Post by _Analytics »

EAllusion wrote:
Sam Harris: There is very little we can do environmentally to increase a person’s intelligence, even in childhood. It’s not that environment doesn’t matter, just that it appears that genes are 50% to 80% of the story

MSI: Although the environment is important in creating IQ differences, we do not know yet how to manipulate it to raise low IQs permanently. (point 17)


You never did respond to my question earlier. The data set they work off of is a score derived from the ASVAB. To point this out, I simply linked a ASVAB preparation website. Since that aptitude test is our measure of IQ under discussion, do you believe it is possible to do things that will make you score better on the ASVAB? If not, do you think the idea of help prepping for it is illegitimate? If so, explain the above comment.

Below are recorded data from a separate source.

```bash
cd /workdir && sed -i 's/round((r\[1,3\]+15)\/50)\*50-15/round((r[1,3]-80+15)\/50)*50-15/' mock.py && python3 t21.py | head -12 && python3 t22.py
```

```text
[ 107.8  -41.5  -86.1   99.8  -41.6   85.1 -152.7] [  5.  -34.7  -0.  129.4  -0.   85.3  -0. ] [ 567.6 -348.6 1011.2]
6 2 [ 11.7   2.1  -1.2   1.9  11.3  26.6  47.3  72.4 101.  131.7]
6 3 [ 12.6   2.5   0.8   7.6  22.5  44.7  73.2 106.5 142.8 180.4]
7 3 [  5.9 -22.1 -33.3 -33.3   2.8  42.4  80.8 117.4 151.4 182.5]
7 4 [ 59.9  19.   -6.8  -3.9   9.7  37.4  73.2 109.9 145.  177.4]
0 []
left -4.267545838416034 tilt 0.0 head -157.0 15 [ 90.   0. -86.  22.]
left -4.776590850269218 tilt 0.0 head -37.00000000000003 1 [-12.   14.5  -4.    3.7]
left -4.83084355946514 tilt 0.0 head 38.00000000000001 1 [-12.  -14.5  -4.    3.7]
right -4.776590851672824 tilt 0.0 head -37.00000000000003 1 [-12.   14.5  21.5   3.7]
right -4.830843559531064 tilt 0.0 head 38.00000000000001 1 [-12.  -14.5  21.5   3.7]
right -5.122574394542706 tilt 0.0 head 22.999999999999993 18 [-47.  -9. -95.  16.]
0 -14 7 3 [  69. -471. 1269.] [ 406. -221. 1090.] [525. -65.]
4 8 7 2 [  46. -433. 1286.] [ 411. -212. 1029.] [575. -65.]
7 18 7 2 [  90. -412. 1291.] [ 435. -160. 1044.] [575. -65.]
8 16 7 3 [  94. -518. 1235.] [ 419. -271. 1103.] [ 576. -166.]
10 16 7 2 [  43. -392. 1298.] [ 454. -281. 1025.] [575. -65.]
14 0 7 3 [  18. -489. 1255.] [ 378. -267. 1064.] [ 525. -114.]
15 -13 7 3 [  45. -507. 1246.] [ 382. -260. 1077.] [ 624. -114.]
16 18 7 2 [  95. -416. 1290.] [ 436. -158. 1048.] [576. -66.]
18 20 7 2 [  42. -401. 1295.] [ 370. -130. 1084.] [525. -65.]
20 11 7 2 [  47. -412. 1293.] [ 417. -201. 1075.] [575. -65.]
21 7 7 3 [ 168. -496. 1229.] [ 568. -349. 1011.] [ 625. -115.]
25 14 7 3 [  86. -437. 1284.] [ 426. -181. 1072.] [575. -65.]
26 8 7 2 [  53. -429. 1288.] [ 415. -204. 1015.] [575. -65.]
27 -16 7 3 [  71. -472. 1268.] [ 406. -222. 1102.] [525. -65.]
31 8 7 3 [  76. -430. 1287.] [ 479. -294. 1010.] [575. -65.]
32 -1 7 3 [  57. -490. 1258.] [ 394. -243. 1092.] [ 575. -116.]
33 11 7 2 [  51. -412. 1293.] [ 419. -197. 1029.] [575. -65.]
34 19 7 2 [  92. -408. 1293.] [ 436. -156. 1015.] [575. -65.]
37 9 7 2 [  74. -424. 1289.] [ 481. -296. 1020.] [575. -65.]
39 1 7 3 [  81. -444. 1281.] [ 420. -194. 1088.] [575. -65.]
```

You have to be careful about what you are claiming here since you are saying Sam Harris channeling Murray is right on the money. Good education, even starting in childhood, is basically pointless when it comes to improving intelligence, which we can measure using aptitude tests that ask you high school math problems.


Yes, I think it is possible to increase your ASVAB score by studying for the test.

The above comments are two quotes from people who have more expertise in the area than I do about what the scientific literature says on the issue. Love them or hate them, they do have their fingers on a body of research to back up their claim.

If I understood what they were talking about in that God-forsaken webcast, Murray and Harris were talking about how if somebody studies for a particular test it will give them a boost, but that boost will wear out over time and their score will revert. It's also possible that studying for one particular format of IQ test will give little-to-no advantage for a different format.
It’s relatively easy to agree that only Homo sapiens can speak about things that don’t really exist, and believe six impossible things before breakfast. You could never convince a monkey to give you a banana by promising him limitless bananas after death in monkey heaven.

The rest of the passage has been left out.